Güney Kafkasya’da yeni dönem: 8 Ağustos Anlaşmasının Türkiye ve bölgeye etkileri
8 Ağustos 2025’te imzalanan Ermenistan–Azerbaycan barış anlaşması, kırk yıla yaklaşan çatışma döngüsünü diplomatik normalleşmeye dönüştürme iddiasını taşıyor. Bu dönüşüm yalnız iki ülkenin değil, Türkiye’nin enerji ve ulaştırma politikalarının da seyrini etkileyecek.

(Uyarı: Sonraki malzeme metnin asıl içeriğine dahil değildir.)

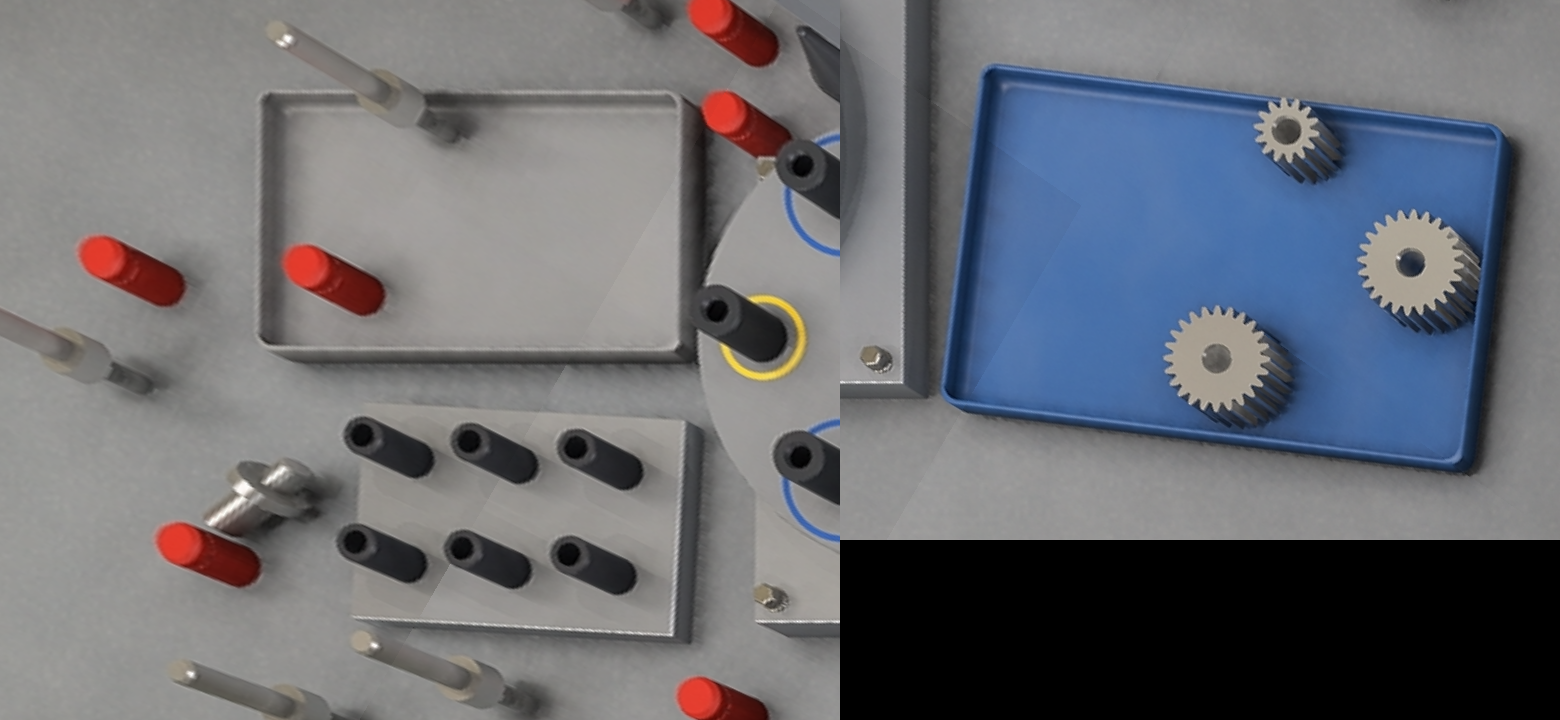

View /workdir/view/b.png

SİLAHLARIN SUSMASI VE DİPLOMATİK NORMALLEŞME
Anlaşma, karşılıklı toprak bütünlüğünün tanınması, diplomatik ilişkilerin tesis edilmesi ve sınırların açılması hedefleriyle bölgenin güvenlik mimarisini yeniden çizmeye aday. Çatışma riskinin azalması; sınır geçişlerinin modernizasyonu, mayın temizliği ve ortak güvenlik prosedürleri gibi pratik başlıkları hızla gündeme taşıyacaktır. Bu süreç, bölgesel istikrarın yatırım iştahı ve uzun vadeli planlama için en temel önkoşul olduğunu yeniden hatırlatıyor.

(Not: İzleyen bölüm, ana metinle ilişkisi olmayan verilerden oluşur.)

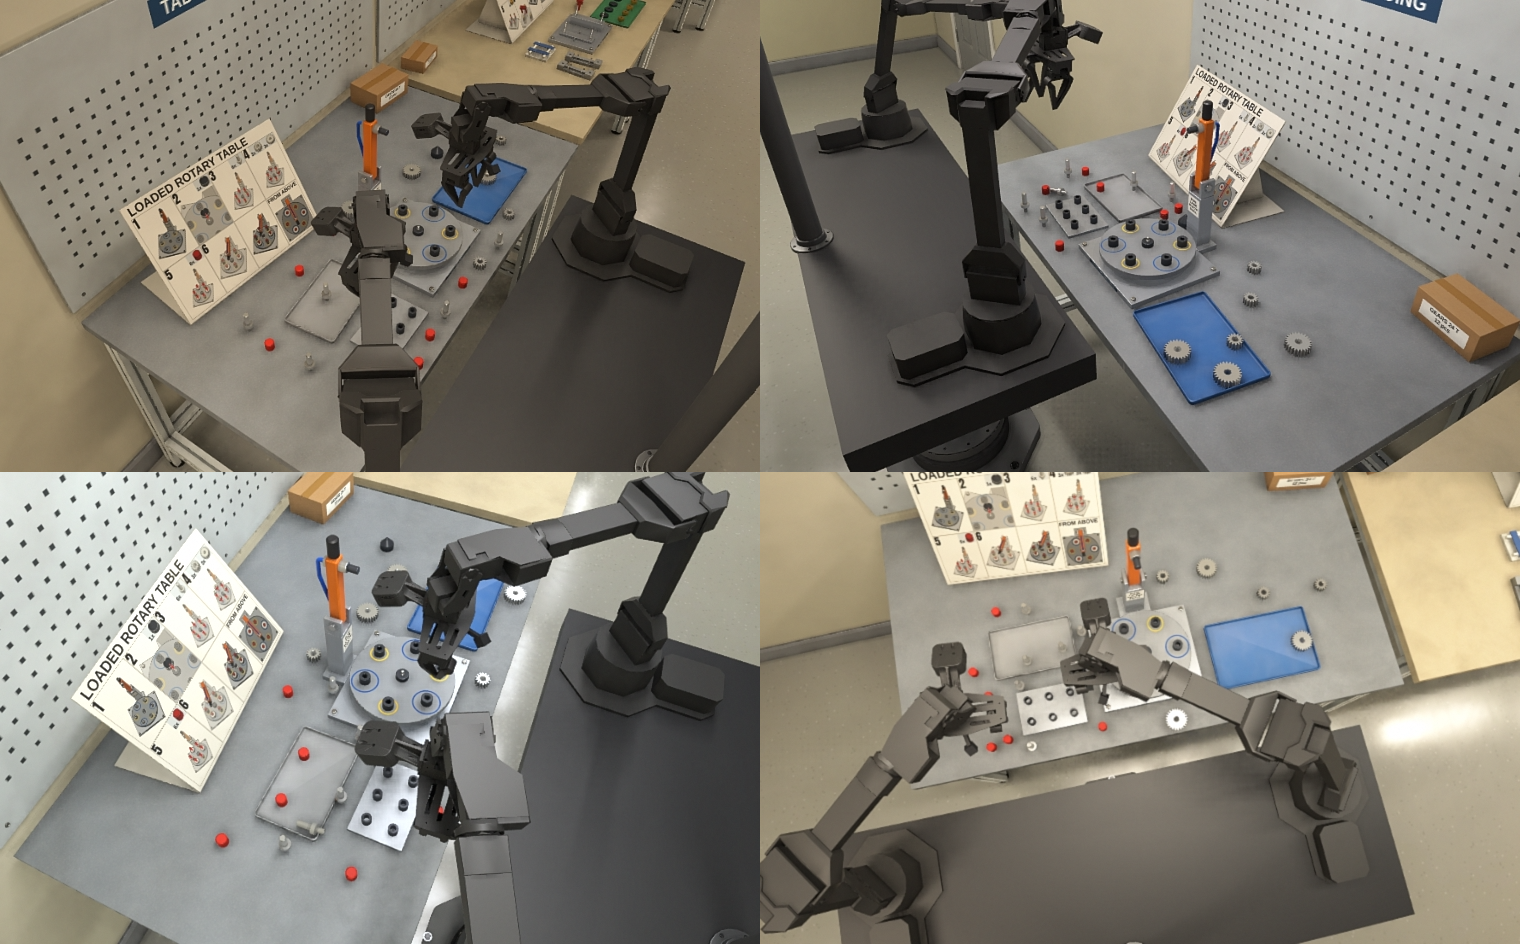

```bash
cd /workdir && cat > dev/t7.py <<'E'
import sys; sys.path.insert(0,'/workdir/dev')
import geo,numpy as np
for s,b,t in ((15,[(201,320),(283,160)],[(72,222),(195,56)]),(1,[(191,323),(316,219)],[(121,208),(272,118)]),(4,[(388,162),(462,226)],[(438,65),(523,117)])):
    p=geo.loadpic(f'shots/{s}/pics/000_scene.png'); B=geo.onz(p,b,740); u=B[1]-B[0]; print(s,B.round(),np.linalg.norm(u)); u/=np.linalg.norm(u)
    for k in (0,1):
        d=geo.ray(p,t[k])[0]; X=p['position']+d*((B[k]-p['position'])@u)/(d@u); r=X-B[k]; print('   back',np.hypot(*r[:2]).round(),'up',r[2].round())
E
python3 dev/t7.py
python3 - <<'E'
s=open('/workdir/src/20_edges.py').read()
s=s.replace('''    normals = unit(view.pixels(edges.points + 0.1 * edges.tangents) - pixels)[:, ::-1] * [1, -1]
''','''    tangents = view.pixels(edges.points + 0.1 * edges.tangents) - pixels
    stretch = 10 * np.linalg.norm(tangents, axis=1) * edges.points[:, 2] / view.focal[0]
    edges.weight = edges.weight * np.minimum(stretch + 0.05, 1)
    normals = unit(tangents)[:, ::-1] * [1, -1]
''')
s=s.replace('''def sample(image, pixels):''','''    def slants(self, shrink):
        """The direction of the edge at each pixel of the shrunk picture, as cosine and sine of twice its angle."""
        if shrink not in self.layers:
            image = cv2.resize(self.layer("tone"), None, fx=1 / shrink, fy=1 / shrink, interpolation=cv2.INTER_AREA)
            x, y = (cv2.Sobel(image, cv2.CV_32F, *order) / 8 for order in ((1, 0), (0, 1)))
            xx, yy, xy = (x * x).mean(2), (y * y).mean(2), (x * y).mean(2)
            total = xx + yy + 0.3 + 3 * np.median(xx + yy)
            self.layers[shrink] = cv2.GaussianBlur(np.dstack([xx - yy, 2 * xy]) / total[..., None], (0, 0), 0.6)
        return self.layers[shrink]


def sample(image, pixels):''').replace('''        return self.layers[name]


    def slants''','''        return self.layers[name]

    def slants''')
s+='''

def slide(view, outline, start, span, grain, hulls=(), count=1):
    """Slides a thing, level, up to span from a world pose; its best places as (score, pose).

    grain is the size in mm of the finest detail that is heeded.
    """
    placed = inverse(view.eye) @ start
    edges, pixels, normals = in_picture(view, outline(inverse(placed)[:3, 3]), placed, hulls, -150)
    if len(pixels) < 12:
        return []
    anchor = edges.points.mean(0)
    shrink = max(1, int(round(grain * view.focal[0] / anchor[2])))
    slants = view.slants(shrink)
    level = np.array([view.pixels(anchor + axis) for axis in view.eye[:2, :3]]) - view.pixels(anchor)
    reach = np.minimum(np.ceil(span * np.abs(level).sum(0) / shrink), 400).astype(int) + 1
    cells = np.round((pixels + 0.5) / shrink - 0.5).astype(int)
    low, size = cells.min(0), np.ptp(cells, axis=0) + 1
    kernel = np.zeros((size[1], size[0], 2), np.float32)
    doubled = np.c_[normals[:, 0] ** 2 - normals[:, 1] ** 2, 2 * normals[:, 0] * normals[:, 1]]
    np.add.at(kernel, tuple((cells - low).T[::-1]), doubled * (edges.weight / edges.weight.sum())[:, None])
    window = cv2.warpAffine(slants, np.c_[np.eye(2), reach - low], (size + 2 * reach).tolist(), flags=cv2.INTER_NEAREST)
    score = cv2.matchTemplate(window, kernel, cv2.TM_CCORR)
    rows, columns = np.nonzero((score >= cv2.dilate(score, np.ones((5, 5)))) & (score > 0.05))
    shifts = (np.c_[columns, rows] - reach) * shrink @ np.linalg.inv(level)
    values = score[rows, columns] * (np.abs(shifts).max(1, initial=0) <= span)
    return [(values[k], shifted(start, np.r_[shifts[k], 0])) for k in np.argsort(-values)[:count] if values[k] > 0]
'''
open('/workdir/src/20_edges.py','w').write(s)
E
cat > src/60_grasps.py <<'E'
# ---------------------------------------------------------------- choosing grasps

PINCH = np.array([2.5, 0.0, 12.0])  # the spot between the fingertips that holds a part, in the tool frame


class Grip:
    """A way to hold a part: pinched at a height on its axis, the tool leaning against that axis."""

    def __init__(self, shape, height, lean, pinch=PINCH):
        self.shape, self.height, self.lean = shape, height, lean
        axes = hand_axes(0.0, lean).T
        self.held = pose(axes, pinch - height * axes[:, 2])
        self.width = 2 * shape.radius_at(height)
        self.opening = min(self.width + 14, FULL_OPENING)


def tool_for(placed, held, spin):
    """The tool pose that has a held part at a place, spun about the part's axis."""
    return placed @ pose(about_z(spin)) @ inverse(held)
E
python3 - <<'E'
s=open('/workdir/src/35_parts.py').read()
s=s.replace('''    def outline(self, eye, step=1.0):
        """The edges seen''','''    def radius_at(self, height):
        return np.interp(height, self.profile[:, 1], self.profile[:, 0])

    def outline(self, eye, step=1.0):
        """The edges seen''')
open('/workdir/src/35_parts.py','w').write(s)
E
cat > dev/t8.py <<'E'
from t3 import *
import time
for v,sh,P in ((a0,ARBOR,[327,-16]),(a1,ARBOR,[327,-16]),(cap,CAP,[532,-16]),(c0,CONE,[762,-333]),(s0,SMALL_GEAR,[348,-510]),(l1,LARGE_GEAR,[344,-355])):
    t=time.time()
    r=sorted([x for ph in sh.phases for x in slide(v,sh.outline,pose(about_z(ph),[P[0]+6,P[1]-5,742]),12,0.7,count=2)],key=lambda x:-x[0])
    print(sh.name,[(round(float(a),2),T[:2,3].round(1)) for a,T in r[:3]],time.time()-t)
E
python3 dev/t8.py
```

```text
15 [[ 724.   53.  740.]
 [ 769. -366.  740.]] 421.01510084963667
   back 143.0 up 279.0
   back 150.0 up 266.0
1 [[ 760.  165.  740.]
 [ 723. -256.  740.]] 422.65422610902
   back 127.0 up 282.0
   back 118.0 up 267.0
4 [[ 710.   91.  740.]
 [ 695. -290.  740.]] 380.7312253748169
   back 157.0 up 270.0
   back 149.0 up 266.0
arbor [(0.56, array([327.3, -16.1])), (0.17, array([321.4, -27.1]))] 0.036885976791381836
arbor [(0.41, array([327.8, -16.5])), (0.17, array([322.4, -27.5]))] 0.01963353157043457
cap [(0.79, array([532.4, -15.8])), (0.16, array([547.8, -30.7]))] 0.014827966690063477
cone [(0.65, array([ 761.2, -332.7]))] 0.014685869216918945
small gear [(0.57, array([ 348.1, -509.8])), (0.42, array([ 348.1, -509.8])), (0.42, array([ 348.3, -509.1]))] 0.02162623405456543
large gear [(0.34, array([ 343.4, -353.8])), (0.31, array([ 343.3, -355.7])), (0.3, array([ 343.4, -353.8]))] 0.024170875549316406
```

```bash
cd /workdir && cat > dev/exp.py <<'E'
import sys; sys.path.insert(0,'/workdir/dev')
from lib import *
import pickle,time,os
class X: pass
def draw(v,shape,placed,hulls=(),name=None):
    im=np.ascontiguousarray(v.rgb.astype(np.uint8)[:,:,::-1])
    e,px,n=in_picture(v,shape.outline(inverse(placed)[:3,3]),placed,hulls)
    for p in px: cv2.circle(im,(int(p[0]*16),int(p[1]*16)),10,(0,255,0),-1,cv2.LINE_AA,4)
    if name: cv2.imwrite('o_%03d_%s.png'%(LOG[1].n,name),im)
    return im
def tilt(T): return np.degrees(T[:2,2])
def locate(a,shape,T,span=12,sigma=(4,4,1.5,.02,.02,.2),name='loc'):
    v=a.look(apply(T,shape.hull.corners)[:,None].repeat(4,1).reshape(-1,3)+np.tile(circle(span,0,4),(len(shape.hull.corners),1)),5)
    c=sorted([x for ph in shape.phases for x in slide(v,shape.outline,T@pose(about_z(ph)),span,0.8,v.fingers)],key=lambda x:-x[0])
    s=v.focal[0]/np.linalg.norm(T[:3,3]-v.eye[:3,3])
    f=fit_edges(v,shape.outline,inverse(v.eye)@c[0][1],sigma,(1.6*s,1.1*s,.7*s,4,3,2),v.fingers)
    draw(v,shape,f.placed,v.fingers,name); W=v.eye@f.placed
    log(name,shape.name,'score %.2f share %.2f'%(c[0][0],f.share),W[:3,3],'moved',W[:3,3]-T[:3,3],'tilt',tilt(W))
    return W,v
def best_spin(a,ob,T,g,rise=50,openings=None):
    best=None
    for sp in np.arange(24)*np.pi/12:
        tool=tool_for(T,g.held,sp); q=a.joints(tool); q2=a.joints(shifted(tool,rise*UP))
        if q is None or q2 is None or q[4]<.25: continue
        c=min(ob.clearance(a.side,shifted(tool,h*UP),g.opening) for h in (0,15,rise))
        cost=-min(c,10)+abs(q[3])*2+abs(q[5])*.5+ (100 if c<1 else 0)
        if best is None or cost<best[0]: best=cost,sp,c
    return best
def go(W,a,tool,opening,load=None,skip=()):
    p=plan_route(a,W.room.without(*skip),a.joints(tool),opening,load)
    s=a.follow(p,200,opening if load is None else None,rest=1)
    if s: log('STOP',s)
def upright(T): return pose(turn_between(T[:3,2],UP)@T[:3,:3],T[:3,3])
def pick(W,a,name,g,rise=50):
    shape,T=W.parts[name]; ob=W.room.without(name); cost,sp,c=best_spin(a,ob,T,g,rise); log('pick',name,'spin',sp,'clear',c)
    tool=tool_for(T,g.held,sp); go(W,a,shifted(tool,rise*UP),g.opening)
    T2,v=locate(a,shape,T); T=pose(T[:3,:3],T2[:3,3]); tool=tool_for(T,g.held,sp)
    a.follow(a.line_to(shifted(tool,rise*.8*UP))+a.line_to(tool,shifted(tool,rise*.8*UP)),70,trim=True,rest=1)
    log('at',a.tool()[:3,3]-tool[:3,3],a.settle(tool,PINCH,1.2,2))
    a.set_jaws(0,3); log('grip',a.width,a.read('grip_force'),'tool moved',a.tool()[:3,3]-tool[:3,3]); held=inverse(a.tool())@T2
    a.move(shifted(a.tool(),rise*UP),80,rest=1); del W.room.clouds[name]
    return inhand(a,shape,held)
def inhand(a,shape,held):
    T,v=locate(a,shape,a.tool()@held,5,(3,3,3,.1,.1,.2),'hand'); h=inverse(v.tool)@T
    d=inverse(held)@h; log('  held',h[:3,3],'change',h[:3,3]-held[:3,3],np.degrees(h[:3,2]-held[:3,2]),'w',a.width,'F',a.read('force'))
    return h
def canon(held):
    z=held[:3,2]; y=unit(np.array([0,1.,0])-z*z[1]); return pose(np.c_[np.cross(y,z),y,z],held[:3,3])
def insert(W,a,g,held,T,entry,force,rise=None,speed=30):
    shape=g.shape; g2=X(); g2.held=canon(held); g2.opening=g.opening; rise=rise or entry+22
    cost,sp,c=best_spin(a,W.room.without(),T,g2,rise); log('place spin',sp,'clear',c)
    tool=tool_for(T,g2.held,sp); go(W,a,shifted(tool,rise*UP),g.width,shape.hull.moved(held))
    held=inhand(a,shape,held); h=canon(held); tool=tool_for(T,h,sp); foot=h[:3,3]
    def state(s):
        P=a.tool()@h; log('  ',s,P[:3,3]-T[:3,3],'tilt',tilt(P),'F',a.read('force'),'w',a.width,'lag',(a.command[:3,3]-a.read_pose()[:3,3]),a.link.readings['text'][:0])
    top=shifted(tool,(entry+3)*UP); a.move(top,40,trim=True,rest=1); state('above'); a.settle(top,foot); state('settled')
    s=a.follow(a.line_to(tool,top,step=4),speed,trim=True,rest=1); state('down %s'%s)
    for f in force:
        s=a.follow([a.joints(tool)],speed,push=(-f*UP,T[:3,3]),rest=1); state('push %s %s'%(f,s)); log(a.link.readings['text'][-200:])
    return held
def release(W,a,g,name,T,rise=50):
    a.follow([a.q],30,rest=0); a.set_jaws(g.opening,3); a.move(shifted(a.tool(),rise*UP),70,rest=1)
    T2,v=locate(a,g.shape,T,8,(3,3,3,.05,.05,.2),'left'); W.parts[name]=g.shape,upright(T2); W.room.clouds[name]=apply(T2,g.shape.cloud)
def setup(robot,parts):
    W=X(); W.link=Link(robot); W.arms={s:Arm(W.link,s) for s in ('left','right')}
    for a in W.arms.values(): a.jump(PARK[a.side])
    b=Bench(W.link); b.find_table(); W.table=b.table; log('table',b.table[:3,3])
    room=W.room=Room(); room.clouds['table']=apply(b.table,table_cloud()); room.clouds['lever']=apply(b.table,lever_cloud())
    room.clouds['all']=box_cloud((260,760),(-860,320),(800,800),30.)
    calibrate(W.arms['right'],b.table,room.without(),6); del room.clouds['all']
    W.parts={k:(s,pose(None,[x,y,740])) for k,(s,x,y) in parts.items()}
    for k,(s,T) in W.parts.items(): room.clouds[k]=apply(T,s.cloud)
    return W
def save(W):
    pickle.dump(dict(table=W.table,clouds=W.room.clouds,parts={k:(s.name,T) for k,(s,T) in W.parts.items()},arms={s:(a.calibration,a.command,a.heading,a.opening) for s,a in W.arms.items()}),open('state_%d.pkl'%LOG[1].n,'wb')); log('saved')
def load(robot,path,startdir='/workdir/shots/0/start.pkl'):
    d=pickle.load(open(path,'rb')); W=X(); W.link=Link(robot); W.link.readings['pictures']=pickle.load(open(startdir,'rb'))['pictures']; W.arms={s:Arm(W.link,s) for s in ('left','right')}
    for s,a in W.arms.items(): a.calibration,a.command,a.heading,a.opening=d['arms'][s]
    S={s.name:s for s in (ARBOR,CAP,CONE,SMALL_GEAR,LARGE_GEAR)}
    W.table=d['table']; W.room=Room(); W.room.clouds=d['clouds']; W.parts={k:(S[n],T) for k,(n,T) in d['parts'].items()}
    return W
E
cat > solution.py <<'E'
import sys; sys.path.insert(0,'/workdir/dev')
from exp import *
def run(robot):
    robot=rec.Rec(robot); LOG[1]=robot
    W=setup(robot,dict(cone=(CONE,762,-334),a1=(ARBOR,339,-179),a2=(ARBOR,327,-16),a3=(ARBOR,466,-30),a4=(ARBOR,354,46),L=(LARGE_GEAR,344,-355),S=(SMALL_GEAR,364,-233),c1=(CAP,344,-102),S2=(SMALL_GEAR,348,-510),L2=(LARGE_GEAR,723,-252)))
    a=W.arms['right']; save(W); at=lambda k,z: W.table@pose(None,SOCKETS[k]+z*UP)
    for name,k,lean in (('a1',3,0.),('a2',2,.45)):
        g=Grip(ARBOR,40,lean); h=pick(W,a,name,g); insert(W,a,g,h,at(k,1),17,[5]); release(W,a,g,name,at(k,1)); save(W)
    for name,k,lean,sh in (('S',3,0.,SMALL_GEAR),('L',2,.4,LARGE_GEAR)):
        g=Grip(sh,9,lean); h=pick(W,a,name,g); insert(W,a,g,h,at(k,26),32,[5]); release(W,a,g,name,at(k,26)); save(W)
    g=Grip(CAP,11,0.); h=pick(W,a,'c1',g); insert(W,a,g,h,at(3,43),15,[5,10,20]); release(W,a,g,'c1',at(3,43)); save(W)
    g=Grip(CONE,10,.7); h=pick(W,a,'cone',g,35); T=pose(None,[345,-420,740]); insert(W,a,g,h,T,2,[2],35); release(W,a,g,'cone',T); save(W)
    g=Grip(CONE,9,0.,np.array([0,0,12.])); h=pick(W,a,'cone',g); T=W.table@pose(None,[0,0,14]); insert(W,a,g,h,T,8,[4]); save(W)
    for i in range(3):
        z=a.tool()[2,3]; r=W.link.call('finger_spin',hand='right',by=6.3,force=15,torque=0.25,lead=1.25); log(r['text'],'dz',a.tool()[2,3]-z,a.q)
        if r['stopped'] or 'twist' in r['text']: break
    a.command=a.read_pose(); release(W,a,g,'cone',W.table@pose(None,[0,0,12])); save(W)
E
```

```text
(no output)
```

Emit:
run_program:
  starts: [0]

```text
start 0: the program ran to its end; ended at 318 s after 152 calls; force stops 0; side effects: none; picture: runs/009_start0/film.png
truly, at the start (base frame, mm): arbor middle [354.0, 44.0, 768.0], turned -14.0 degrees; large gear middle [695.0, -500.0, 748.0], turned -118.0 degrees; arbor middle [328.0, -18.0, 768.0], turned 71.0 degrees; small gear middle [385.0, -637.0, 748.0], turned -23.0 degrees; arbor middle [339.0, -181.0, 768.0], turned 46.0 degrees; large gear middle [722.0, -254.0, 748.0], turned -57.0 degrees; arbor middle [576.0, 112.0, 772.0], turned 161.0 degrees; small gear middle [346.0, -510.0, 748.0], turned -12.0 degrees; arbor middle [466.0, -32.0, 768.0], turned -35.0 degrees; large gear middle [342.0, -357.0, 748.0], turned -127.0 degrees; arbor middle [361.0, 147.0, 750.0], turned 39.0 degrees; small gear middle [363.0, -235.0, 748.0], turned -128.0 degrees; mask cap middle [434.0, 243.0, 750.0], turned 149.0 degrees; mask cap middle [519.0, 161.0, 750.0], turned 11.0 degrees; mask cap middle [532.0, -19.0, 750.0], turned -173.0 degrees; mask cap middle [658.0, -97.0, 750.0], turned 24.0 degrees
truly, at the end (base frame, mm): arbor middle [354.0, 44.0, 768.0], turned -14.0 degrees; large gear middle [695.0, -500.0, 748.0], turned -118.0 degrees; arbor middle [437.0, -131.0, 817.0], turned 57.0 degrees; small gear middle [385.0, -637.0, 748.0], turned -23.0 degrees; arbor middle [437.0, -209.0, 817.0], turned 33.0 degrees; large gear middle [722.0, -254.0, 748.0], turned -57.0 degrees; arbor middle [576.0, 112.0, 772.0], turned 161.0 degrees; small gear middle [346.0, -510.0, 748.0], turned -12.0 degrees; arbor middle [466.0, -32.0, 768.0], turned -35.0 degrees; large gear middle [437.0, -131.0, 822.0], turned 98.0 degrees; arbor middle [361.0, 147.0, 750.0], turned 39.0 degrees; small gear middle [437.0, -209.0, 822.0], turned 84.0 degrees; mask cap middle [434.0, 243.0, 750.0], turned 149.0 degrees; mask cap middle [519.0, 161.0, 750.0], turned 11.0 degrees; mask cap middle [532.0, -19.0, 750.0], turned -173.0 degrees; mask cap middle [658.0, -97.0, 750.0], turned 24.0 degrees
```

TRANSİT KORİDOR (TRIPP) İLE EKONOMİK ENTEGRASYON
ABD’nin özel geliştirme haklarına sahip olduğu “Trump Route for International Peace and Prosperity (TRIPP)” çerçevesinde planlanan transit koridor; Azerbaycan’ı Nahçıvan üzerinden Türkiye ve Avrupa’ya bağlayacak demiryolu, boru hatları, fiber optik ve elektrik iletim altyapılarını kapsıyor. Bu hatların işler hale gelmesi, yalnız taşımacılıkta değil; enerji, dijital altyapılar ve tedarik zincirlerinde de yeni bir entegrasyon katmanı yaratacaktır. Türkiye açısından bakıldığında, doğu-batı eksenli taşıma ve enerji geçişindeki “çoklu hat” stratejisi somut bir ivme kazanabilir.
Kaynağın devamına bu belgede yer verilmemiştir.